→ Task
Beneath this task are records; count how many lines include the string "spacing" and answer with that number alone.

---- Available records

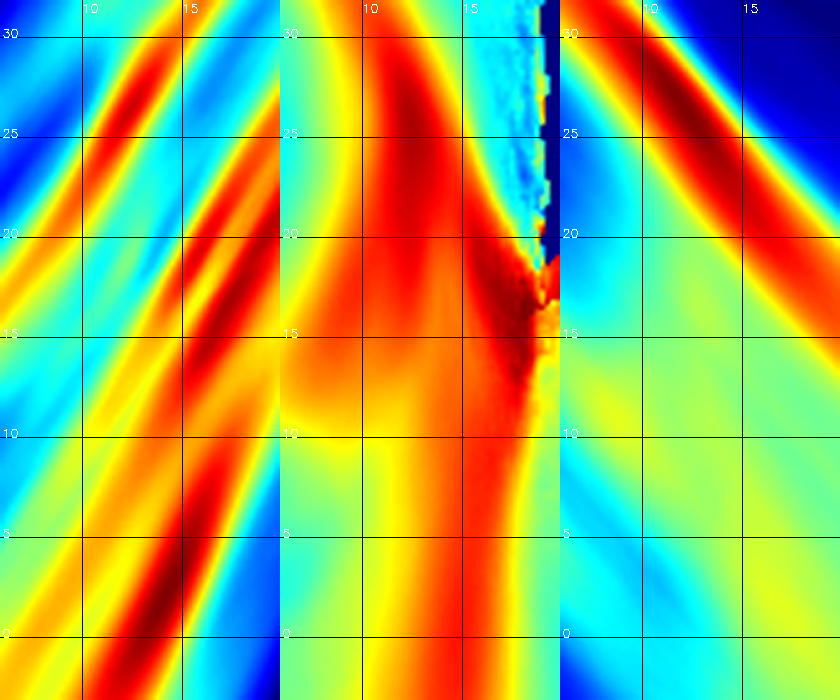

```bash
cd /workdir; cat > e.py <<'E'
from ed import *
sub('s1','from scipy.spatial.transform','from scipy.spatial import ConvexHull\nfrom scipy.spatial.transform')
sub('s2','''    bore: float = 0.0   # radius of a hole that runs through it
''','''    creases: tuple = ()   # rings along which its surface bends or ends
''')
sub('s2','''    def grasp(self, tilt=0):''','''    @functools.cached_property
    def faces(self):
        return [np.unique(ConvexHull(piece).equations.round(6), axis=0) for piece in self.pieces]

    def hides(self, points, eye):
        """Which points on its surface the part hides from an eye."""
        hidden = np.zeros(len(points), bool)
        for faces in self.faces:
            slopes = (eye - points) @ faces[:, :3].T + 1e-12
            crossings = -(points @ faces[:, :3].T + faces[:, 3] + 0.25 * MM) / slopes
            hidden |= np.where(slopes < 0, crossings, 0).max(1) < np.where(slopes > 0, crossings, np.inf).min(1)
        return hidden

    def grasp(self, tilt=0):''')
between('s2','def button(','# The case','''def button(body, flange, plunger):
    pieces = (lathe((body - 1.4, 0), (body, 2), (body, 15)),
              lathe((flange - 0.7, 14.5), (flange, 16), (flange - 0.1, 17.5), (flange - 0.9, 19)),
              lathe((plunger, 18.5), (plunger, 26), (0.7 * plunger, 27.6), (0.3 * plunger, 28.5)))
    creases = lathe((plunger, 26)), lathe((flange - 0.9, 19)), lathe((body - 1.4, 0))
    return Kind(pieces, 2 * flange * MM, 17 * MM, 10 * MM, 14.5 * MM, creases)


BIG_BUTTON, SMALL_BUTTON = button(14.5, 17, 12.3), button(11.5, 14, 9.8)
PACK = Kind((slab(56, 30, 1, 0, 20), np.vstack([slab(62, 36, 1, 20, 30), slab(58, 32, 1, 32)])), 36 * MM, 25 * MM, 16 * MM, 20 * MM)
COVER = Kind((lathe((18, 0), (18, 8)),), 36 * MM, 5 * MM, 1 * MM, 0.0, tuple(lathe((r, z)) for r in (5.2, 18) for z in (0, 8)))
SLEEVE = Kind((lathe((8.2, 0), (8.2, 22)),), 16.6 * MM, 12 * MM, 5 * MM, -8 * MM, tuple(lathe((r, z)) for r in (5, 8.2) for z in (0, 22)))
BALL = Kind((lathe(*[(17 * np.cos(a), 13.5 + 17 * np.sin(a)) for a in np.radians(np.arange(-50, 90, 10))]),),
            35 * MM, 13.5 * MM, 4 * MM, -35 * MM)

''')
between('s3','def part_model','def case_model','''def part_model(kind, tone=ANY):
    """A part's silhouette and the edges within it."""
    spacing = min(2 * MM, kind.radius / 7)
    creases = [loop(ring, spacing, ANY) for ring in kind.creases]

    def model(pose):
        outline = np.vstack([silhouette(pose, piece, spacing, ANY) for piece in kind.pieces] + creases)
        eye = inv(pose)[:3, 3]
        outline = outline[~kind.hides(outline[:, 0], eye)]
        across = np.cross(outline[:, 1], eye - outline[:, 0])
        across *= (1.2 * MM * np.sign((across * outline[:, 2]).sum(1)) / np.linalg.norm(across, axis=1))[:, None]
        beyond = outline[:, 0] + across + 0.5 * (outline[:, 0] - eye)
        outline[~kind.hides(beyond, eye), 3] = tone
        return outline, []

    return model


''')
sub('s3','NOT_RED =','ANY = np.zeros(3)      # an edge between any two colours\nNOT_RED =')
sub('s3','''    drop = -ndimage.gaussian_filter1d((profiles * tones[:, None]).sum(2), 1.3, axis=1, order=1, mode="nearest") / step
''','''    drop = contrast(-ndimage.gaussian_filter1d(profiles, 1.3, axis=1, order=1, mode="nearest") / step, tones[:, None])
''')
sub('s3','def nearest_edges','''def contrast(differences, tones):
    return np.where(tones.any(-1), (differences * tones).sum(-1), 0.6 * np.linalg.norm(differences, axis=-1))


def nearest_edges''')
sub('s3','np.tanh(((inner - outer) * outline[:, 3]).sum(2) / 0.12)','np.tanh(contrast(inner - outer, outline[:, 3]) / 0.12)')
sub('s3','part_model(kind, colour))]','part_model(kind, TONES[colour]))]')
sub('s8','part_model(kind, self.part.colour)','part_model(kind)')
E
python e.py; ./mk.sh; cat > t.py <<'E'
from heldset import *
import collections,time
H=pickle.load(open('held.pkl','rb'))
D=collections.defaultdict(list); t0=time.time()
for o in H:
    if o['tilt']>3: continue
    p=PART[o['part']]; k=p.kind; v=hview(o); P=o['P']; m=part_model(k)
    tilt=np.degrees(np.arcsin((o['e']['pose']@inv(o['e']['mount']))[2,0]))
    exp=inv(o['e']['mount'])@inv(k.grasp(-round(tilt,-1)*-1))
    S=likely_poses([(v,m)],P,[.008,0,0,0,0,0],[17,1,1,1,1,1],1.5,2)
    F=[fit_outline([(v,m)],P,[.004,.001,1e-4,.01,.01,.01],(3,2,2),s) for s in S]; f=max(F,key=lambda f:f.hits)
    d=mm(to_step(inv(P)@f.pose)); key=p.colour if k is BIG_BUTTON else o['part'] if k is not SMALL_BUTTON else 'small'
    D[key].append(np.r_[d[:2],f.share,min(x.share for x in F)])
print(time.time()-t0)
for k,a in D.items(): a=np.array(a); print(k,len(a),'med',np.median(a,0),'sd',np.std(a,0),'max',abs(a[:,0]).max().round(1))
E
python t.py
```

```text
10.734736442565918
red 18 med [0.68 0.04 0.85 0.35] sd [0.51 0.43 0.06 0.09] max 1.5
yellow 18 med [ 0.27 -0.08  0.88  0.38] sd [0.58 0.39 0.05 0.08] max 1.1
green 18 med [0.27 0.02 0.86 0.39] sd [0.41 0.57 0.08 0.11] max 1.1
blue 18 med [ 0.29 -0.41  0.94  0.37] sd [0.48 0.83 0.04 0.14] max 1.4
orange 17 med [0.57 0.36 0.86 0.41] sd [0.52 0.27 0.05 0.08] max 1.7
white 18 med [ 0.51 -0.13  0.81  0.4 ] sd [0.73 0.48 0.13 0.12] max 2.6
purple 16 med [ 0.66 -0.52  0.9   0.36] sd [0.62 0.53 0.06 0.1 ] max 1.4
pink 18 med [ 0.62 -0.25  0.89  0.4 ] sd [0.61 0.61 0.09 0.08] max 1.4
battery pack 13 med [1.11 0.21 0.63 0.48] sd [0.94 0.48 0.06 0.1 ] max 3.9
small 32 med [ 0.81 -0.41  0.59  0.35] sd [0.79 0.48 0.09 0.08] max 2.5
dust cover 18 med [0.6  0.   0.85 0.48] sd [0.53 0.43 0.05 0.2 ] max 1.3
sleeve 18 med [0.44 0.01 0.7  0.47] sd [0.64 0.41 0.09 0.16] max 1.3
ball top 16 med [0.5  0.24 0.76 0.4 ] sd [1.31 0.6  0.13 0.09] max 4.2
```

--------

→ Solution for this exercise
3